= Felicitas Zürcher =

Swiss playwright

Felicitas Zürcher (born 1973) is a Swiss playwright. She is head dramaturge at the Bern Theatre, and has worked at the Maxim Gorki Theater in Berlin, the Deutsches Theater Berlin and the Staatsschauspiel Dresden previously. She has taught at the Folkwang University of the Arts and was head of the Dresden Acting Studio at the University of Music and Theatre Leipzig.

== Life ==
Zürcher was born in 1973 in Olten, Switzerland. She studied German, philosophy and social and economic history at the University of Zurich and the Humboldt University Berlin. In Zurich, she was assistant director at the Theater am Neumarkt and, after her studies, a consultant at a PR agency. From 2001 to 2003 she was assistant director at Maxim Gorki Theater in Berlin and in 2004 she became dramaturge for drama and dance at the Stadttheater Bern. From 2004 to 2009 she was dramaturge at the Deutsches Theater Berlin under Bernd Wilms and Oliver Reese. From 2009 to 2016 she worked at the Staatsschauspiel Dresden under artistic director Wilfried Schulz and was also head of the Dresden Acting Studio at the University of Music and Theatre Leipzig from 2011 to 2016. From 2016 until 2021, she has taught at the Folkwang University of the Arts.

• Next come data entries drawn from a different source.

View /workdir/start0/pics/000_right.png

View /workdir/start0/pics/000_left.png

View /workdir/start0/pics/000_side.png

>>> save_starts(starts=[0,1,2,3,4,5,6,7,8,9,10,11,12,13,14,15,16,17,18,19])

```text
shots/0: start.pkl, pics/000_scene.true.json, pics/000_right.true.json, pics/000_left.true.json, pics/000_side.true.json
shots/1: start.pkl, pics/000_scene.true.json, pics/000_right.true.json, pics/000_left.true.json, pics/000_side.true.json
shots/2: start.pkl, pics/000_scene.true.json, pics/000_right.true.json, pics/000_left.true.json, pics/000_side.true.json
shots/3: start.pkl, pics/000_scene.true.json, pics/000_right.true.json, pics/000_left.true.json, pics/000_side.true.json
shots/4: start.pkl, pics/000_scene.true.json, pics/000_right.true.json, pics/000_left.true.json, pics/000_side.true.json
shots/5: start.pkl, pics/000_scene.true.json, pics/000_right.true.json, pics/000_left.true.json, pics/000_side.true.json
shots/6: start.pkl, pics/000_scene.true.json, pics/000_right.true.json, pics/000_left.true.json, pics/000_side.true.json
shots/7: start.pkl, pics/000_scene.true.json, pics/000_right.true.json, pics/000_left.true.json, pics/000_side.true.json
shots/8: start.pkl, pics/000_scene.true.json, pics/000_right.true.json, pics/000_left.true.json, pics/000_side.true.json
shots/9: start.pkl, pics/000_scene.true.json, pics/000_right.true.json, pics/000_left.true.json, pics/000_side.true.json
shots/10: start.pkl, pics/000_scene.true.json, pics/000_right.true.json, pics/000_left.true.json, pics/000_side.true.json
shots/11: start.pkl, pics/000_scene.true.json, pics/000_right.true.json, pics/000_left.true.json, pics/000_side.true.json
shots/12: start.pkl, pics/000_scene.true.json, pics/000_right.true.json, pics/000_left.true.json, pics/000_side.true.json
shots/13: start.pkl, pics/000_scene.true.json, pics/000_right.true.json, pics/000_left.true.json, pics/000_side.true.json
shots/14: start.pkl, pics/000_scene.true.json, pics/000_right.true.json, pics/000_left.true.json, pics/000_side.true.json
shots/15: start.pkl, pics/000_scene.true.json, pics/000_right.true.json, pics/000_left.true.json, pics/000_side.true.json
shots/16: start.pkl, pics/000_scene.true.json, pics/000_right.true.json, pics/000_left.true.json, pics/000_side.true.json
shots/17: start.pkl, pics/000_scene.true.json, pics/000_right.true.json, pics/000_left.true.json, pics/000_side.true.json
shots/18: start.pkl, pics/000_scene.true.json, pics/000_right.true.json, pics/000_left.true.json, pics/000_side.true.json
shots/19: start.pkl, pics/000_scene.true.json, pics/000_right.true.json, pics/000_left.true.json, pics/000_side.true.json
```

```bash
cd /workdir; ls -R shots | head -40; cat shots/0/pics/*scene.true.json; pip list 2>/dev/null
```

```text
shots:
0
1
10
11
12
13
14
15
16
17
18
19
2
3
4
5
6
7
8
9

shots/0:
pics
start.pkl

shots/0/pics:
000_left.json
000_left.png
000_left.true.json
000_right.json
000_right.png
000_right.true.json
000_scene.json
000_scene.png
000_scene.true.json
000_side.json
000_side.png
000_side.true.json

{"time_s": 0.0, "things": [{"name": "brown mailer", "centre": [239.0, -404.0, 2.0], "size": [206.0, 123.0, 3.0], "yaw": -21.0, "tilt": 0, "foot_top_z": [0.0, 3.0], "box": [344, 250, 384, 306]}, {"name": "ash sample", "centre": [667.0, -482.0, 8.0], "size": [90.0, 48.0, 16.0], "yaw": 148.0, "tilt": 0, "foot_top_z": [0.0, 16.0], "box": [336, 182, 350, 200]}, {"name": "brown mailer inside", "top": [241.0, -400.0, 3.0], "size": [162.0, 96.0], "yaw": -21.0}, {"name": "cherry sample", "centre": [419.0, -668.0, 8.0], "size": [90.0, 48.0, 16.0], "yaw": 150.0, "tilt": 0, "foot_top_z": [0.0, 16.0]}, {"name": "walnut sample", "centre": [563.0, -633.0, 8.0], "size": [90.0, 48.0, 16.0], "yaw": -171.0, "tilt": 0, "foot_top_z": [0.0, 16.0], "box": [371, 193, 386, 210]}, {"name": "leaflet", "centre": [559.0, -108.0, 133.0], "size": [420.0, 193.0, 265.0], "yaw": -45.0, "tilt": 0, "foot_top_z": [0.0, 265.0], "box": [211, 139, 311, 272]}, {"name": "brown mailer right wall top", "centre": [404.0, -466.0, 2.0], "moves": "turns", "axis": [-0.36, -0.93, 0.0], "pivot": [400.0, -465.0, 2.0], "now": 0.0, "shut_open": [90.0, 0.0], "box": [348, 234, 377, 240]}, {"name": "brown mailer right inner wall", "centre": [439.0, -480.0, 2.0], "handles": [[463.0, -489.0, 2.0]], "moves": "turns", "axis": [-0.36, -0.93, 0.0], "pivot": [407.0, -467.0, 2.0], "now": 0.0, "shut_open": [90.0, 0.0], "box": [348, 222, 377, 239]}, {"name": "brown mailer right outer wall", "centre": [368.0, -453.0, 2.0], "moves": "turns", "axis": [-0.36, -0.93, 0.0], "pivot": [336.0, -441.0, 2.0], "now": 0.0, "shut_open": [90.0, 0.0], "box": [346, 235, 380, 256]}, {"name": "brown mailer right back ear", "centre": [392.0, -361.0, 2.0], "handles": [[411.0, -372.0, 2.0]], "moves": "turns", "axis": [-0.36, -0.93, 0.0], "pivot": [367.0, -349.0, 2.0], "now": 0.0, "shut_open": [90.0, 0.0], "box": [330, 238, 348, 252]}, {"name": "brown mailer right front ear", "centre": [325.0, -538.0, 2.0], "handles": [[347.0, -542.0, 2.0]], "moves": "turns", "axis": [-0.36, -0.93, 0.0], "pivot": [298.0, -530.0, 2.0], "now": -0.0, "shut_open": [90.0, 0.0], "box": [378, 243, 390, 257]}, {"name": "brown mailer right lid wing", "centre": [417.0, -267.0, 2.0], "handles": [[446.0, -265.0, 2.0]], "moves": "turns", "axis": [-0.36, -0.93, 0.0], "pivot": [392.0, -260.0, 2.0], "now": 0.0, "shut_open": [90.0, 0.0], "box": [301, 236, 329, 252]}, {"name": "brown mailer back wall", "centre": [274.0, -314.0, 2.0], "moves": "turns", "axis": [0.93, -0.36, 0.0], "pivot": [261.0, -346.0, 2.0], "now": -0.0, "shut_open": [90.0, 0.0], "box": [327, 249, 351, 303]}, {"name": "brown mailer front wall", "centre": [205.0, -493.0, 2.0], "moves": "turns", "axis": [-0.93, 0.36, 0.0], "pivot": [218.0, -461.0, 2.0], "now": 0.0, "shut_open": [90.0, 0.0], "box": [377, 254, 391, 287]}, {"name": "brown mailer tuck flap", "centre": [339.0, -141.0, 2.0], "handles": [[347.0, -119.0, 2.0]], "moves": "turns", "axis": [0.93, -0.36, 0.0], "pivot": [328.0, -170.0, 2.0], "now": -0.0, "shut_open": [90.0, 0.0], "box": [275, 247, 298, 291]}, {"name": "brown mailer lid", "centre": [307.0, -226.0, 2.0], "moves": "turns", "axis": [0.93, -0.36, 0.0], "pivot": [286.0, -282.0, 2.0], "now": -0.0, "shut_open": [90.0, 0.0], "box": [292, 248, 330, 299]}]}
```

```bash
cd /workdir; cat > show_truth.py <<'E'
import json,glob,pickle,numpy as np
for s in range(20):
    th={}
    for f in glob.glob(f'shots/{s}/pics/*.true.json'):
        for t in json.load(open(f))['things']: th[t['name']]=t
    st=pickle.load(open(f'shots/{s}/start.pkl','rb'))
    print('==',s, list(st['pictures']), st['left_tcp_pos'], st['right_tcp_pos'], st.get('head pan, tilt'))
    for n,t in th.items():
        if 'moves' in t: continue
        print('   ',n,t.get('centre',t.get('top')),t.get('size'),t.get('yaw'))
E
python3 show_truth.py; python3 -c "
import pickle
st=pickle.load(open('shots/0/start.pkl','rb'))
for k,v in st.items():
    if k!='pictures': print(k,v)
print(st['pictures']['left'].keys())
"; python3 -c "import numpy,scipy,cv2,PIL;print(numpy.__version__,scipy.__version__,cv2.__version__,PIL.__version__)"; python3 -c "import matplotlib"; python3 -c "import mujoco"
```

For the 2016/17 season, Zürcher moved to the Düsseldorfer Schauspielhaus as head dramaturg. Since the 2021/2022 season, Zürcher is head dramaturge at the Bern Theatre. Zücher has initiated a variety of activities including a conference, panel discussions and a “Monday Café” for refugees.

Zürcher has been on the jury for the Mülheim Dramatic Prize.